Those of you who follow the Bay Area ceramic scene recognize the pottery in the picture to the right. That's my pal, Sara Paloma, featured very prominently on the cover of the latest Restoration Hardware catalogue. Pretty great, right? The pottery is (obviously) the most interesting thing in the room, and any artist would be pleased to be spotlighted on the cover of a internationally distributed catalogue.

The only problem is that Sara's work is not being sold through Restoration Hardware, nor is she even given credit for the work photographed here. A call to the 800 order number to find out how to buy the amazing pottery on the cover revealed an exasperated customer service rep who didn't know Sara's name, but had fielded dozens of calls from people interested in her work. Who is the winner here? No one, as far as I can tell. Restoration Hardware gets an eye-popping catalogue cover, but no way to distribute the work featured. This must disappoint and frustrate potential customers. Sara gets exposure, but no sales as only the most diligent and internet-savvy person is going to have the wherewithal to track her down and place an order.
How does this happen? Photo stylists and prop houses buy work from artists with an eye toward future photo sessions. There are no laws or regulations that say ceramic art needs to be credited in images, or that it is violation of copyright law to do so. I sell pottery to a prop house in New York City, and I have no idea where my work may show up. Here are my pods in another Restoration Hardware catalogue. My pots have also been in Design With Reach catalogues. Again, there no artist credit, and my fabulous name is not mentioned anywhere.

Sara and I started a discussion about this problem of not getting artwork credit after her RH cover came out. We are both used to our work being used to make interior design shoots look great, but this RH cover was too much. Why are we not given credit? Painters have to be given credit for their work; you cannot use an artist's painting in print ads without mentioning their name. But us mud-slingers are getting the shaft. If Restoration Hardware doesn't want to bother selling Sara's work, that's fine. But her name in fine print on the inside of the catalogue cover would translate into thousands of dollars in sales for her, and the recognition she rightfully deserves.

Ceramic artists need to start demanding that their artwork gets name credit in advertising. I'm sure companies don't want to do this, but since it is our work that making their products look more appealing, it's only fair. I would be very interested to hear what other people have to say about this.

Monday, April 02, 2007

a factory visit

The husband and I paid a visit to my man at the factory, Hector, to pick up some bisque that I needed for orders. Hector's company, Earth Needs, is located in Red Bluff, California. For the past year he's been making some of my pottery for me. I give him a piece that I've made, he makes a mold out of it, makes the piece, bisques it, and delivers it to me. I glaze the work and send it out to my stores. It's amazing. There is no way I could keep up with my wholesale orders if he wasn't doing that for me.

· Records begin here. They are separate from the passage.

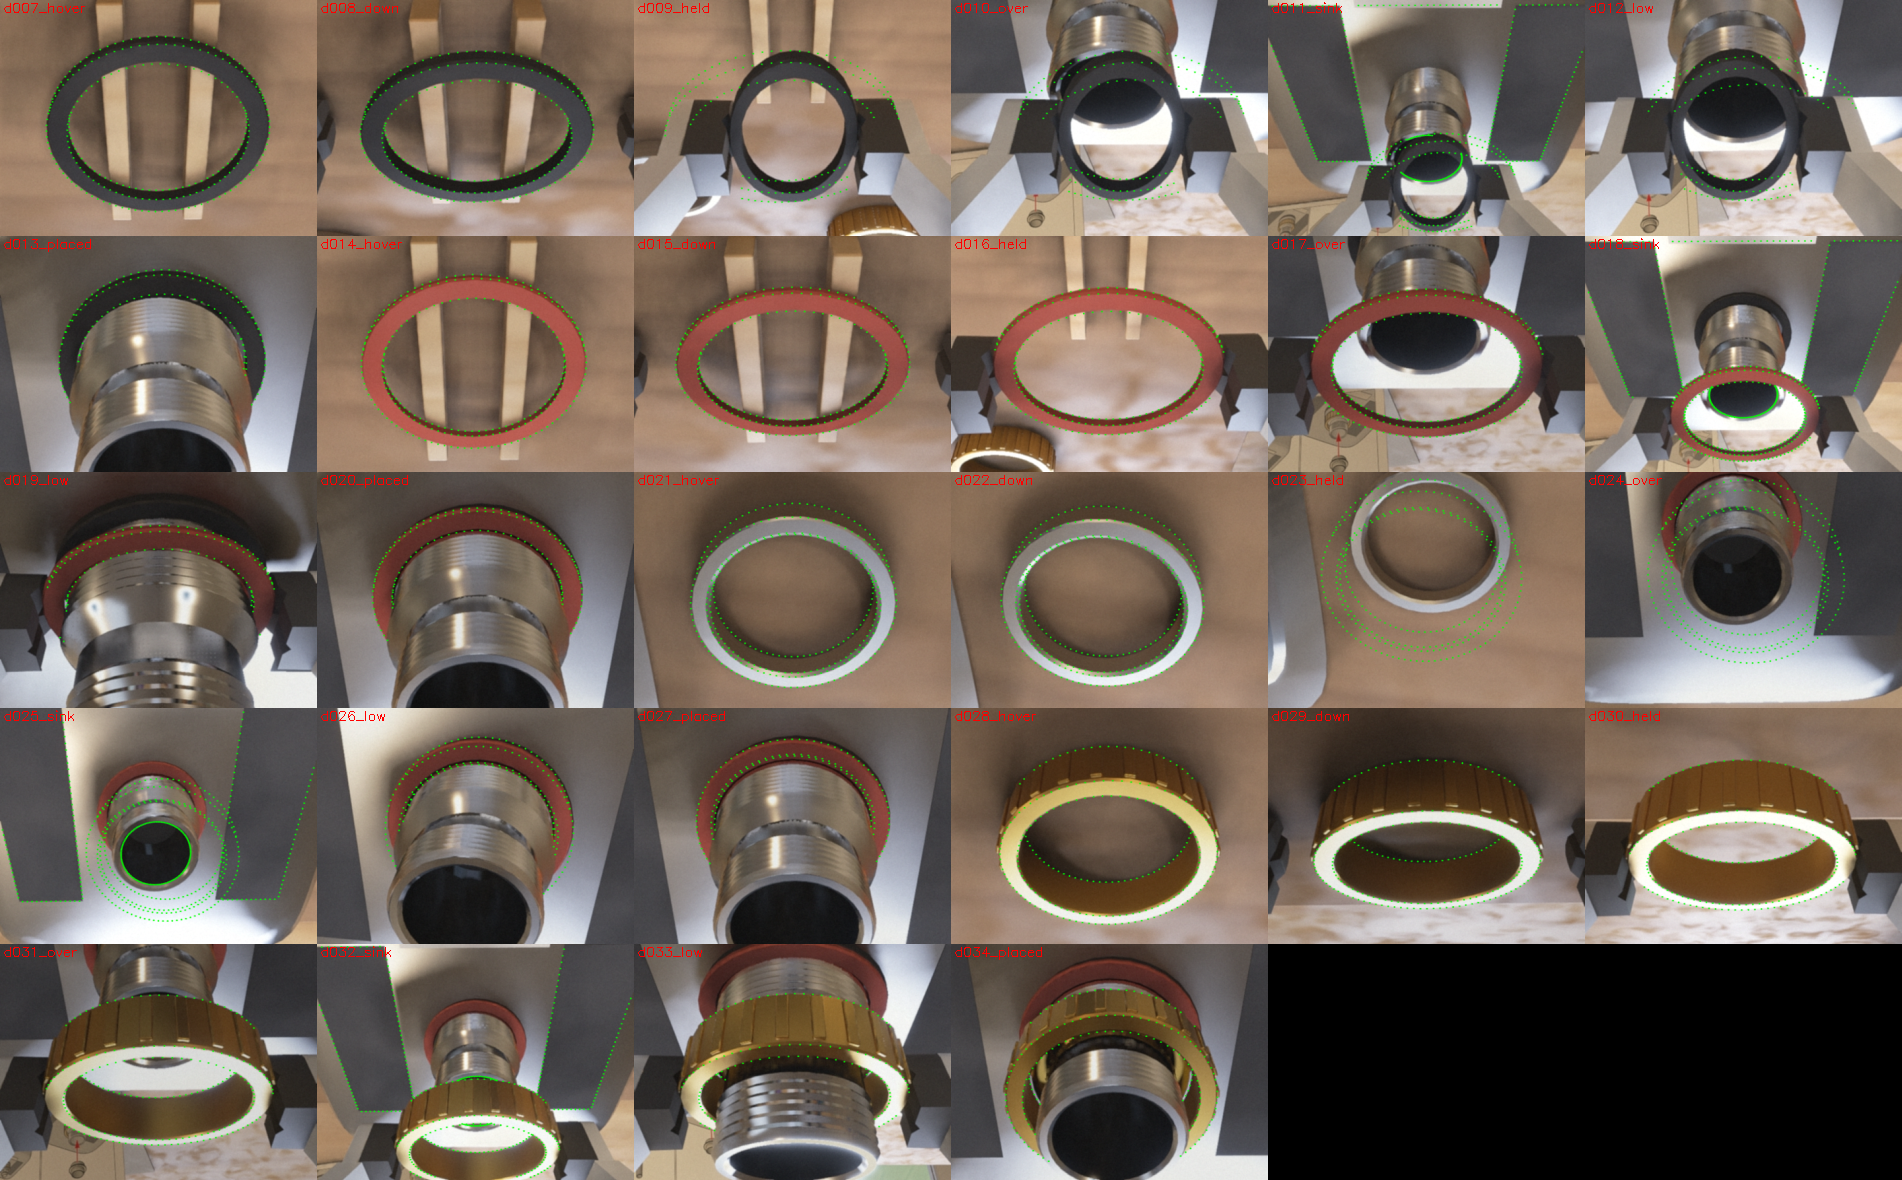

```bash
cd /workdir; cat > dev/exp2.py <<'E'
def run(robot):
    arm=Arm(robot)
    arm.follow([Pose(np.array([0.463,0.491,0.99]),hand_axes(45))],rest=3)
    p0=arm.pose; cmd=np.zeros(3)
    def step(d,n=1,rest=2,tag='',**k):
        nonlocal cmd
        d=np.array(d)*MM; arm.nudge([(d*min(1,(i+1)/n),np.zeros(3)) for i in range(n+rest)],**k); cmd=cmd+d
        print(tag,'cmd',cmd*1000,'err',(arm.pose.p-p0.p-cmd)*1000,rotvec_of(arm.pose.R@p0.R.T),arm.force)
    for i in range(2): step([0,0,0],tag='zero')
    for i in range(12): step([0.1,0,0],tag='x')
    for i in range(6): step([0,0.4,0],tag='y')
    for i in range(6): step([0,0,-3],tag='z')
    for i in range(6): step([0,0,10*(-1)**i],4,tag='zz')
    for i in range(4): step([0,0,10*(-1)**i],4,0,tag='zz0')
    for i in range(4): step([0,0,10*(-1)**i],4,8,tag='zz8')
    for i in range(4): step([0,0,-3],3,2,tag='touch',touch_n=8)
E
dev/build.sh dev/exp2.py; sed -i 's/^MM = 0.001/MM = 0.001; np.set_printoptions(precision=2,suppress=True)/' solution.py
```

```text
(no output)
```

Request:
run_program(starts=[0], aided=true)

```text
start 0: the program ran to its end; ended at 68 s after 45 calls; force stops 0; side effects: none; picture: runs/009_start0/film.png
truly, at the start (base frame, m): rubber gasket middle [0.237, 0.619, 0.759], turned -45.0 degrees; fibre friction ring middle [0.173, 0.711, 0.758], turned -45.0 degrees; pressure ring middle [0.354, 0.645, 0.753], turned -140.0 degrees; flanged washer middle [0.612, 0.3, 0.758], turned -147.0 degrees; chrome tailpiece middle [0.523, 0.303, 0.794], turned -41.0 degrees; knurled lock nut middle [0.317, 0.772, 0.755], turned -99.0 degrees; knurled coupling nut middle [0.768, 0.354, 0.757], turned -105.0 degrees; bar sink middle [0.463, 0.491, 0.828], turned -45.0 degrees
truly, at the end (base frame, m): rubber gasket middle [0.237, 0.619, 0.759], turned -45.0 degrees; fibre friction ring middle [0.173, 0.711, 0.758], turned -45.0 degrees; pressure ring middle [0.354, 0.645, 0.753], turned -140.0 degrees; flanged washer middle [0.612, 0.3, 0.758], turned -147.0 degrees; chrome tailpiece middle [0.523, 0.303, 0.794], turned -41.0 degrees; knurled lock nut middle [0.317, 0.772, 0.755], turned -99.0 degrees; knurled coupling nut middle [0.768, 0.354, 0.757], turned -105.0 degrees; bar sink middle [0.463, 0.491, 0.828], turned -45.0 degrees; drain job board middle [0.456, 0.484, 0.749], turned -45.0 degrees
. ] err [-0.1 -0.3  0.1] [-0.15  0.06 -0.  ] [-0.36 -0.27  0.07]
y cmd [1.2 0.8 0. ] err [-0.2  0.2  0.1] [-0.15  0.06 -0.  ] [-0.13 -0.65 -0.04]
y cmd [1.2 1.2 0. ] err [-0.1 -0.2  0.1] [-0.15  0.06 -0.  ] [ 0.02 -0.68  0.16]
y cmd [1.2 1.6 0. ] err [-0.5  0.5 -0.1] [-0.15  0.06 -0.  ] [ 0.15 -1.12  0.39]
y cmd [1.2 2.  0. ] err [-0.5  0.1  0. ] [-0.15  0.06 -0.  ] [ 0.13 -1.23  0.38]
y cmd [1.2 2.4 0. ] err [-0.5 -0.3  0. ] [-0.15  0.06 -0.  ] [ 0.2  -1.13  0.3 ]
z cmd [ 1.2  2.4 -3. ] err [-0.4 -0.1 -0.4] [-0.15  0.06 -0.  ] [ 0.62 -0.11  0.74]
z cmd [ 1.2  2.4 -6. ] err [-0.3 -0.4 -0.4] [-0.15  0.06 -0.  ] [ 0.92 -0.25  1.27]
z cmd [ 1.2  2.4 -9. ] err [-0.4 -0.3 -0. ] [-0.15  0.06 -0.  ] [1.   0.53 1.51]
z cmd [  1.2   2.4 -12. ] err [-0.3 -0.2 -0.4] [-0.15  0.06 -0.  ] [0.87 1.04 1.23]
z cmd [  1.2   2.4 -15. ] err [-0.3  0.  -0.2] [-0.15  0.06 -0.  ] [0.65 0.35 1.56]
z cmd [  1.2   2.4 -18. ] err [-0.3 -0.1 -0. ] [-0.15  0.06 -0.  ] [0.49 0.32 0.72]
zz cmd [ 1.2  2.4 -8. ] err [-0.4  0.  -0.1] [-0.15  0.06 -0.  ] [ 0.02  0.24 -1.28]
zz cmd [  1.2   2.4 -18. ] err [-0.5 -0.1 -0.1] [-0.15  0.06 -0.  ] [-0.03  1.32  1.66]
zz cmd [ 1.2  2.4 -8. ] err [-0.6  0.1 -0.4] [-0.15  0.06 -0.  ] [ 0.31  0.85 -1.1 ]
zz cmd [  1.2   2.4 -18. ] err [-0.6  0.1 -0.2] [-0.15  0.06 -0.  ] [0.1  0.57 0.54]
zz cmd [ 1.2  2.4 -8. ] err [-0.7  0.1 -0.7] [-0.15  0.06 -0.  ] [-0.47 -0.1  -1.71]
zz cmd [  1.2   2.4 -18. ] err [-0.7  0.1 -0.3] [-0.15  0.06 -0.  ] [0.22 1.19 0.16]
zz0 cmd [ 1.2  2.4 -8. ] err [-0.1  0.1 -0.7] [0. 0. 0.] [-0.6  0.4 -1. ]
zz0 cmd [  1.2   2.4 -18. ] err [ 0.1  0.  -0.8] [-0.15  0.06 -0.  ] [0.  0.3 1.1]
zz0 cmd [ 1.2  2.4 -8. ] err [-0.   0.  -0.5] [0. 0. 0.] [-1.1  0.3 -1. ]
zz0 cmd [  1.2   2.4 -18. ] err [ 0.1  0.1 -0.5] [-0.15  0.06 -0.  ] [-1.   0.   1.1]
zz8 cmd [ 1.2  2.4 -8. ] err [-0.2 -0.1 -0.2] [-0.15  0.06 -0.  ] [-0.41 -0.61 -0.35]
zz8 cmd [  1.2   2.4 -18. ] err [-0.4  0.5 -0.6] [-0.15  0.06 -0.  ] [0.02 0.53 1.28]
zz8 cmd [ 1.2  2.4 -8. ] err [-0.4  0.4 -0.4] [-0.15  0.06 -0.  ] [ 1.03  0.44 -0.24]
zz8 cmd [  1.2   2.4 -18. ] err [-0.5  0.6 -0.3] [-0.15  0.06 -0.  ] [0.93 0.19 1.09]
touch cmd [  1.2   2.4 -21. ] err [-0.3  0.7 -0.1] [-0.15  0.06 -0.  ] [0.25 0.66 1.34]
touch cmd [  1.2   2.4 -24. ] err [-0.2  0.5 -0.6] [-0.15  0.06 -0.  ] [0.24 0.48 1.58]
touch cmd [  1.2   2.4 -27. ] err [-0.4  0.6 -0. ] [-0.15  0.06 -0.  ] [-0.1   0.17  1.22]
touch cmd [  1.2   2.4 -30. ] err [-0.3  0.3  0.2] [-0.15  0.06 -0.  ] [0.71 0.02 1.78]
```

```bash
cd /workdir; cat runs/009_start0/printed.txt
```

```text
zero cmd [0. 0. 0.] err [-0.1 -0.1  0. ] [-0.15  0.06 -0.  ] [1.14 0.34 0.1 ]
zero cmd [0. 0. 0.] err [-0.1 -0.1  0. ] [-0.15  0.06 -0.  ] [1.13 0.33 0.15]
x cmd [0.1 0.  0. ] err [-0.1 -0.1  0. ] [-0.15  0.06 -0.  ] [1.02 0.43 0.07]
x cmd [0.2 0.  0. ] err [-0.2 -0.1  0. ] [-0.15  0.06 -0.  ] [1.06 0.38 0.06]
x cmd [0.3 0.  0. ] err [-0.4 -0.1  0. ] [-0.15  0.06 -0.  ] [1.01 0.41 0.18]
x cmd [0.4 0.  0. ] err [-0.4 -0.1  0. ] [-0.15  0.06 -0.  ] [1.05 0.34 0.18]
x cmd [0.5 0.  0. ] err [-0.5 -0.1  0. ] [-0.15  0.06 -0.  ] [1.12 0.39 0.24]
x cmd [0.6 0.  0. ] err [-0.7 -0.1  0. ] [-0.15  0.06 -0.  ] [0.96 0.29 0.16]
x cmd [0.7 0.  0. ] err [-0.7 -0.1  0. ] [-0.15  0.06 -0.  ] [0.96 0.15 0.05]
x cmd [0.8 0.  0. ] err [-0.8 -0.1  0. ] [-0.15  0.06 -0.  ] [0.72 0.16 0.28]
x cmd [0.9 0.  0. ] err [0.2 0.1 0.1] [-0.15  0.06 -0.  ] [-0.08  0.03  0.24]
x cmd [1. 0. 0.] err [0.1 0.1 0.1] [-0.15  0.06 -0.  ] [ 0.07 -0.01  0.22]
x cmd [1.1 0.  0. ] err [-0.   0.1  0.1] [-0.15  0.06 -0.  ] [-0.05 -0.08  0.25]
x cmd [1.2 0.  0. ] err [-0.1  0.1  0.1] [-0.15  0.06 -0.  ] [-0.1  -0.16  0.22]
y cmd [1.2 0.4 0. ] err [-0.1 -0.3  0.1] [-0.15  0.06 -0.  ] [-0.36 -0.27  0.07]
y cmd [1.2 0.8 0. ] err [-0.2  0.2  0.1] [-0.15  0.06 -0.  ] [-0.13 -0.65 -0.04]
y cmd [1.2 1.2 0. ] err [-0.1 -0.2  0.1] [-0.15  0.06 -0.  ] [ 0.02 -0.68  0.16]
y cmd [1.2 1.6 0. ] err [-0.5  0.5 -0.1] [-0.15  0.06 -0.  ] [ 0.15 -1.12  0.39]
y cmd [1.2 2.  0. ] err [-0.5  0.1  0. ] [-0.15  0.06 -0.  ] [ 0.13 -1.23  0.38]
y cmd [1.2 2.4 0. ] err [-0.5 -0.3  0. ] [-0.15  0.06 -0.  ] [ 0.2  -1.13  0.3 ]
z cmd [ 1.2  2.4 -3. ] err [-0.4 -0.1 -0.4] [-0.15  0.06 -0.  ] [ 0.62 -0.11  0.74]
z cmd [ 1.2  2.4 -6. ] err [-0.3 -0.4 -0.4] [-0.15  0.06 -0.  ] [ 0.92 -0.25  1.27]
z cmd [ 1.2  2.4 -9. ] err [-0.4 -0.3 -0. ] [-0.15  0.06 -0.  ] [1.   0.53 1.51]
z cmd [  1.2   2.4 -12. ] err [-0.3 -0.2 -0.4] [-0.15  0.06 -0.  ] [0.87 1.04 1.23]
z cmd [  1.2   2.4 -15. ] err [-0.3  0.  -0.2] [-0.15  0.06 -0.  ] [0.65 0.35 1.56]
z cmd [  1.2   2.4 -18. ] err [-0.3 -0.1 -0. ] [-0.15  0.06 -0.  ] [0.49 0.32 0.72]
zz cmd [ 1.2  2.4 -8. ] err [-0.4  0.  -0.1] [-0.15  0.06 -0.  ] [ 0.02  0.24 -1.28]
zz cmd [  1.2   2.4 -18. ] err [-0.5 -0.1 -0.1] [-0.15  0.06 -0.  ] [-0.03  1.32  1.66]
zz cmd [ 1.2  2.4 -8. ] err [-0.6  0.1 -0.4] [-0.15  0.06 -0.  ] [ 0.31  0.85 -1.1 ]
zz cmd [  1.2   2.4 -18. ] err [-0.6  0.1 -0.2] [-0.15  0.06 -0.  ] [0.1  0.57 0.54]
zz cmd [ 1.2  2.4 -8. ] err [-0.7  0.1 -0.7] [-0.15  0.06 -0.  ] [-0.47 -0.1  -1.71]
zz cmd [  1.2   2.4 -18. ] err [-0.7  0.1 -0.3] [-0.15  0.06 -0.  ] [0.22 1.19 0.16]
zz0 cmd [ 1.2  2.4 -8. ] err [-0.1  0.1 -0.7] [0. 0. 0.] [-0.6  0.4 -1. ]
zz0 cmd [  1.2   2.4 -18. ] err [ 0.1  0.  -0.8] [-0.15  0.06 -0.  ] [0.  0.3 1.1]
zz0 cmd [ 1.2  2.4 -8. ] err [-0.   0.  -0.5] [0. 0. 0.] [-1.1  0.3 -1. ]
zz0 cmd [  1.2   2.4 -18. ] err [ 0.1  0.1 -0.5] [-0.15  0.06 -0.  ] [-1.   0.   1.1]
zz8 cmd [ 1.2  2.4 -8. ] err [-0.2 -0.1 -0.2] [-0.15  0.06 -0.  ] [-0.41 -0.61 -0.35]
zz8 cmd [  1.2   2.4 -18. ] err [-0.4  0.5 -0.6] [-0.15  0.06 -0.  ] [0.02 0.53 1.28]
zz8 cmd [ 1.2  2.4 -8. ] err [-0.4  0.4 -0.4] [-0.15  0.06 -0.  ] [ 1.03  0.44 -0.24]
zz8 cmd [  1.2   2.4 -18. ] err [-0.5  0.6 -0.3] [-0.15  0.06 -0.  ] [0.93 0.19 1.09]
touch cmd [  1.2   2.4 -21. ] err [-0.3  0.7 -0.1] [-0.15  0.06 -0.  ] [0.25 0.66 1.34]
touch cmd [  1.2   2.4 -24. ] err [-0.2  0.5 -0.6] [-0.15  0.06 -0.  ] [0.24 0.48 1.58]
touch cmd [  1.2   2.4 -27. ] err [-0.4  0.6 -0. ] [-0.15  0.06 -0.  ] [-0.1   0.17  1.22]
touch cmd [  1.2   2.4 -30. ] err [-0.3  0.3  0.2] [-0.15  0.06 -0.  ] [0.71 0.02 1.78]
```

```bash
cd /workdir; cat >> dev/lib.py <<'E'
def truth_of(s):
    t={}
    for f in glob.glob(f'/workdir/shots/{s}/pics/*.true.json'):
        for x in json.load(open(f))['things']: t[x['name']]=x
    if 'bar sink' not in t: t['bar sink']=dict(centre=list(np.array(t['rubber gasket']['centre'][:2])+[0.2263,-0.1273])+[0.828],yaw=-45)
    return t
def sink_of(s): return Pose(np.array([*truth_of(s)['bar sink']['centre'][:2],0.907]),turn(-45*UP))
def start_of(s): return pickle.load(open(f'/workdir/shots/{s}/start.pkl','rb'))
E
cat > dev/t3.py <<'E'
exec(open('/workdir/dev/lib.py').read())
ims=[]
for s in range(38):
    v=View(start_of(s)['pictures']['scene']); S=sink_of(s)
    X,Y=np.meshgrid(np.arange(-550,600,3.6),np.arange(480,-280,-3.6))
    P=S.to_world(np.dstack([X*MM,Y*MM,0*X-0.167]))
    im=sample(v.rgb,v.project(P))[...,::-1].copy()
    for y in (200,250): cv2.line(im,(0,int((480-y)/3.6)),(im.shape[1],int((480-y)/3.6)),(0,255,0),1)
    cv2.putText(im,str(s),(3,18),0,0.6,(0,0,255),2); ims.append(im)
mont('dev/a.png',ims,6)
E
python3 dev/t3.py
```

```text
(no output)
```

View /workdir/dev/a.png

I had a hard time getting to the point where I felt comfortable having some of my work made out of molds. Five years ago I would have laughed in your face if you suggested I make some of my work in molds. I love to throw on the potter's wheel, I'm obsessed with it, and for me, that's what the fun is all about. But I had to get realistic about what I'm capable of actually producing. If I want to wholesale my work and get a lot of my pottery out there all over the country, I have to be able to make a consistent product that isn't sucking the lifeblood out of me. By that I mean spending all my creative juice making the same thing over and over again. I'm very fortunate to work with Hector; he's an artist himself, and a master mold maker. He understands my work and where I'm coming from, which is so important to me when I have someone producing my pottery. Here he is with some of the work he does on the side-- Hector designs big granite statues that are made in Asia and shipped over here for people's gardens, front gates, etc.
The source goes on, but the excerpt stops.